Today was a normal day, like any other day. I got out of work, and drove home to pick Ethan up from daycare. Usually, Ethan is the last little one to get picked up because I have a 40 minute commute and I get there later than i'd like. Today there was another little girl there, I would guess she was about 3 years old. I was asking Ethan's babysitter how the day had gone. While Ethan's babysitter was talking the little girl interrupted her. At first I ignored her, but then I realized she was talking to me. I turned to her and she said, "Mommies aren't supposed to have short hair." Shocked by what she had said I just stared at her. She proceeded to explain, "Only boys are supposed to have short hair, not mommies." I turned to her and said, "A lot of mommies have short hair, and a lot of boys have long hair, it just depends on how you like to have your hair."
On my drive home I wasn't upset because a 3 year old didn't like my haircut; I was upset because I know it's a sad truth that little girls still think that long hair is pretty and for girls, and short hair is ugly and for boys. I also became very upset that as Ethan gets older these are the kids he's going to be around on a daily basis. I started asking myself; will his classmates one day tell him that his mom is weird? Will they make fun of him for it?

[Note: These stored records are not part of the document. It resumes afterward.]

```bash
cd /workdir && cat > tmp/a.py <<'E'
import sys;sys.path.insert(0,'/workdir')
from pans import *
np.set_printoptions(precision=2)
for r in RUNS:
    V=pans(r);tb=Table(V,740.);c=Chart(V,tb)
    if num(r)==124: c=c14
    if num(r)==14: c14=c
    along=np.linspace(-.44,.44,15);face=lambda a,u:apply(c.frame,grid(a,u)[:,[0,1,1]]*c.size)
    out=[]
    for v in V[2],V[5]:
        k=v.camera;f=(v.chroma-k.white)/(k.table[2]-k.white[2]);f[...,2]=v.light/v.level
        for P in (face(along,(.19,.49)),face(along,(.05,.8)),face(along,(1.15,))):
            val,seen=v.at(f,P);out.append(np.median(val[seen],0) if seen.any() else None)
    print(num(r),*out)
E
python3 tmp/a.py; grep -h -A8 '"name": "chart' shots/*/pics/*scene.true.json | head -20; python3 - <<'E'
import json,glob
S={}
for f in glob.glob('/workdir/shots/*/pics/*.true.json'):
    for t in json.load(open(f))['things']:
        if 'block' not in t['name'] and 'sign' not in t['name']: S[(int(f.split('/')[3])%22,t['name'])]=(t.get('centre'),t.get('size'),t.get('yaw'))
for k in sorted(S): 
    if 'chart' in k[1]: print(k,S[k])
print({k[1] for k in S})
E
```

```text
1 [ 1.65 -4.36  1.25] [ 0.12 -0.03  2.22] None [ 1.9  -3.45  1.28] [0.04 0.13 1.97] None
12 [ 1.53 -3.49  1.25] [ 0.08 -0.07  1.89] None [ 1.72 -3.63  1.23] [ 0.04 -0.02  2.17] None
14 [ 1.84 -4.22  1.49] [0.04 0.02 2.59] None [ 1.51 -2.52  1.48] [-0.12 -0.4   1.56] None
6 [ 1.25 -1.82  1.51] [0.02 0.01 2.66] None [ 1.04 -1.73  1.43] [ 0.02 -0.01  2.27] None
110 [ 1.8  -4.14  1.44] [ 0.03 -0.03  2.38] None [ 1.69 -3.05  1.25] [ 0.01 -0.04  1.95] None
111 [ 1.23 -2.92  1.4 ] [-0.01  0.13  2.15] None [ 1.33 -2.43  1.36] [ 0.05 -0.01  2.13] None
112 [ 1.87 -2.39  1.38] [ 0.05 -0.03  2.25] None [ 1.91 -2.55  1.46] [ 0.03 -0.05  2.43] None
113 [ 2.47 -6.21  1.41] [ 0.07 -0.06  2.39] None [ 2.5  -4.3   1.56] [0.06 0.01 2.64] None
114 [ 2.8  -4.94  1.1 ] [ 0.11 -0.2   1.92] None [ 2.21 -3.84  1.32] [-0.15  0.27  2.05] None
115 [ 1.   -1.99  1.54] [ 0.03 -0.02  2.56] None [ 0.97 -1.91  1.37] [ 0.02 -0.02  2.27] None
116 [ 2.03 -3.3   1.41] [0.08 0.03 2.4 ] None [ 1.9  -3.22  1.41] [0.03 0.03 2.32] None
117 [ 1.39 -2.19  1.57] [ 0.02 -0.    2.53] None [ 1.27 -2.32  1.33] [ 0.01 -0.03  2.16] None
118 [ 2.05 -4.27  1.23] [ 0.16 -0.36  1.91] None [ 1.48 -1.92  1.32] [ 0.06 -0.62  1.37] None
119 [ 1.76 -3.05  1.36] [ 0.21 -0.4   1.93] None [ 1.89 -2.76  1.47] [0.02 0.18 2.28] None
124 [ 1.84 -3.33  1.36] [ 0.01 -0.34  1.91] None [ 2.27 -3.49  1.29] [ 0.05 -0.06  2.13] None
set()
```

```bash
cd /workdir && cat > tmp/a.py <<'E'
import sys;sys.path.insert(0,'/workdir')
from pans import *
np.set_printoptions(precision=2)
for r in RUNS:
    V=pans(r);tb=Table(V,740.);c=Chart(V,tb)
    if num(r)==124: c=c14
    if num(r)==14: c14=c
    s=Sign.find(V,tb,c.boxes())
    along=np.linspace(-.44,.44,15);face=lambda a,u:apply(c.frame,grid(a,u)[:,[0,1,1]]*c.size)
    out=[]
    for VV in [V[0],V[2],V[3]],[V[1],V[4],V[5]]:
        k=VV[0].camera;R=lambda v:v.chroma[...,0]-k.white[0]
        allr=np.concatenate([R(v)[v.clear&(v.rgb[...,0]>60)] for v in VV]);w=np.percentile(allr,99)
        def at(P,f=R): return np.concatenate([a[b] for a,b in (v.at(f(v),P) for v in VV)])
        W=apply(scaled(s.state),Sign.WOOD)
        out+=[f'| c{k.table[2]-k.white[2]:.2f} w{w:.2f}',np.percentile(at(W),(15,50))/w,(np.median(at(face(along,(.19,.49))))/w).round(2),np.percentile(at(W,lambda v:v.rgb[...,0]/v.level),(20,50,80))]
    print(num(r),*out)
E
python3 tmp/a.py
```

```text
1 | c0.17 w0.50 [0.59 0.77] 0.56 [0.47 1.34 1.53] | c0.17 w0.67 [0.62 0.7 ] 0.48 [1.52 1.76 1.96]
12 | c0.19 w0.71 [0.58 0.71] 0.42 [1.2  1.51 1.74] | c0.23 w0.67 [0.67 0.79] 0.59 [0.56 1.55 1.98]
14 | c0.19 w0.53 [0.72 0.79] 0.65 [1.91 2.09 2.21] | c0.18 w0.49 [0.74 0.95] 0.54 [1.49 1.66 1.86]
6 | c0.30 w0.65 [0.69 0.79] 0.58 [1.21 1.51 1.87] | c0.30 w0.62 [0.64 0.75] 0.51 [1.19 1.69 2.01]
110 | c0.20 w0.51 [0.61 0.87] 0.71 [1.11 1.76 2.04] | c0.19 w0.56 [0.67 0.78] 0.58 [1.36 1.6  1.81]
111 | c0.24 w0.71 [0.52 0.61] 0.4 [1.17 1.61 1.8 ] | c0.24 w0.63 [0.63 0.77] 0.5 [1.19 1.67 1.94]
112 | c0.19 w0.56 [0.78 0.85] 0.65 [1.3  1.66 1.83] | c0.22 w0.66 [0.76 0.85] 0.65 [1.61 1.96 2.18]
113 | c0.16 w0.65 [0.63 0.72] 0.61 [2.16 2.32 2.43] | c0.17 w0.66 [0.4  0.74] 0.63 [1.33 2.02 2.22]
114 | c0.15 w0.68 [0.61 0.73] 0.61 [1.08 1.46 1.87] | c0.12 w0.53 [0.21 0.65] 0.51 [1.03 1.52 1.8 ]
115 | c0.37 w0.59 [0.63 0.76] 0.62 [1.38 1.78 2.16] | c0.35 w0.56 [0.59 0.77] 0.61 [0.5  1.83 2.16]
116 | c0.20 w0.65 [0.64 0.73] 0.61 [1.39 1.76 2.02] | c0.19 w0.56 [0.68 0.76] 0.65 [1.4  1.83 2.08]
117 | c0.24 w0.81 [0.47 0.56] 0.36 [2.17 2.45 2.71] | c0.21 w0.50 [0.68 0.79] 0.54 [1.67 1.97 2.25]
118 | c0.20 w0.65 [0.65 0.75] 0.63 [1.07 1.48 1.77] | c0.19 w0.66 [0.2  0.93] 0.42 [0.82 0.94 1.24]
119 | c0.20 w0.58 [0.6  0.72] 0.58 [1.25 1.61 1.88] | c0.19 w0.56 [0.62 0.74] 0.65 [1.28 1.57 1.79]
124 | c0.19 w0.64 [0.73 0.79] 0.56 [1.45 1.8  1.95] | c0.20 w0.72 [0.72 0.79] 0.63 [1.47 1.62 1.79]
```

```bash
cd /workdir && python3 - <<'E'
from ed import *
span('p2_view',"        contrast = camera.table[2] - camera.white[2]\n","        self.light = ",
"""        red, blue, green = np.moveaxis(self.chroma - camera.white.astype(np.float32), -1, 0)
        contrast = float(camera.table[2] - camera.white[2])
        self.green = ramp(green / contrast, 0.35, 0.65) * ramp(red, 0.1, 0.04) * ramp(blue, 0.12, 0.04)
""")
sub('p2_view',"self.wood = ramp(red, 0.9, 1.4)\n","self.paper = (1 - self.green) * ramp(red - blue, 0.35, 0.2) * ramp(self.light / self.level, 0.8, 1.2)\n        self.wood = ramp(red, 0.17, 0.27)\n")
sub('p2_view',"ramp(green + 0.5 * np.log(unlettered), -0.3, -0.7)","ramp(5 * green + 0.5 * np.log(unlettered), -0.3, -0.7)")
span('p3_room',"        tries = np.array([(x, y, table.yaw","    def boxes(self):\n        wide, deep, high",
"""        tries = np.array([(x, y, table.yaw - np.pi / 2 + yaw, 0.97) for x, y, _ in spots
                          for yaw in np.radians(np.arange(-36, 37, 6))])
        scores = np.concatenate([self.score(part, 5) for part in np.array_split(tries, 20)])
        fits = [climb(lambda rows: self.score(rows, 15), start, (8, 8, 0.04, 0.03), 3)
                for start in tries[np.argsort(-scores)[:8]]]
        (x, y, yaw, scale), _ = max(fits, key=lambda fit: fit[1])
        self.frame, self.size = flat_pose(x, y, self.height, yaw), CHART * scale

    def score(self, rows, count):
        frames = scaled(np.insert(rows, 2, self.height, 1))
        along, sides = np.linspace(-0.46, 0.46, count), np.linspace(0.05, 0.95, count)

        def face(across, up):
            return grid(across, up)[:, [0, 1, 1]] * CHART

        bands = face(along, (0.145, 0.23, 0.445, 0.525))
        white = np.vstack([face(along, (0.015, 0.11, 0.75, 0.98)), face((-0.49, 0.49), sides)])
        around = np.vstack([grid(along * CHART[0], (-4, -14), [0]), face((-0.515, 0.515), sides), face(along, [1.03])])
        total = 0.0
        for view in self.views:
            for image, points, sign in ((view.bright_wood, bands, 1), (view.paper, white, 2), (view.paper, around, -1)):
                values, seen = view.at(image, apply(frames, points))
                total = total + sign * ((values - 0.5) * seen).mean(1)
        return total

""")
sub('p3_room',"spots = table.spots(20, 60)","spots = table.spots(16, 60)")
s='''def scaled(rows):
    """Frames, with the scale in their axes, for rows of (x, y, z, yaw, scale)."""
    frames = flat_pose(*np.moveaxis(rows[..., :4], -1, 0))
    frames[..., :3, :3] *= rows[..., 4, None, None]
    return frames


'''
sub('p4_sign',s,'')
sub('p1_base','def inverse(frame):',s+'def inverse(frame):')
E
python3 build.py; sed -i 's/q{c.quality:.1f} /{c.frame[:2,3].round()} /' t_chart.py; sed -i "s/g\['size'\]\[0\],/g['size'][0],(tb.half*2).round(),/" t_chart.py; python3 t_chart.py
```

Will he feel ashamed of the way I look? All of these thoughts have left my heart hurting.
I don't want to place blame on anyone's family in this situation; I'm just writing this because I know that our kids are inundated by societies ideas of beauty on a regular basis. As princess movies, Victoria's Secret ads, and countless other images were going through my mind, I had a flashback from college. It was my sophomore year as an undergrad and I was telling my then boyfriend that I wanted to cut my hair really short. His response was, "You know everyone's going to think you're a lesbian, right?" This memory just re-enforced the fact that these stereotypes about beauty aren't limited to our younger generations.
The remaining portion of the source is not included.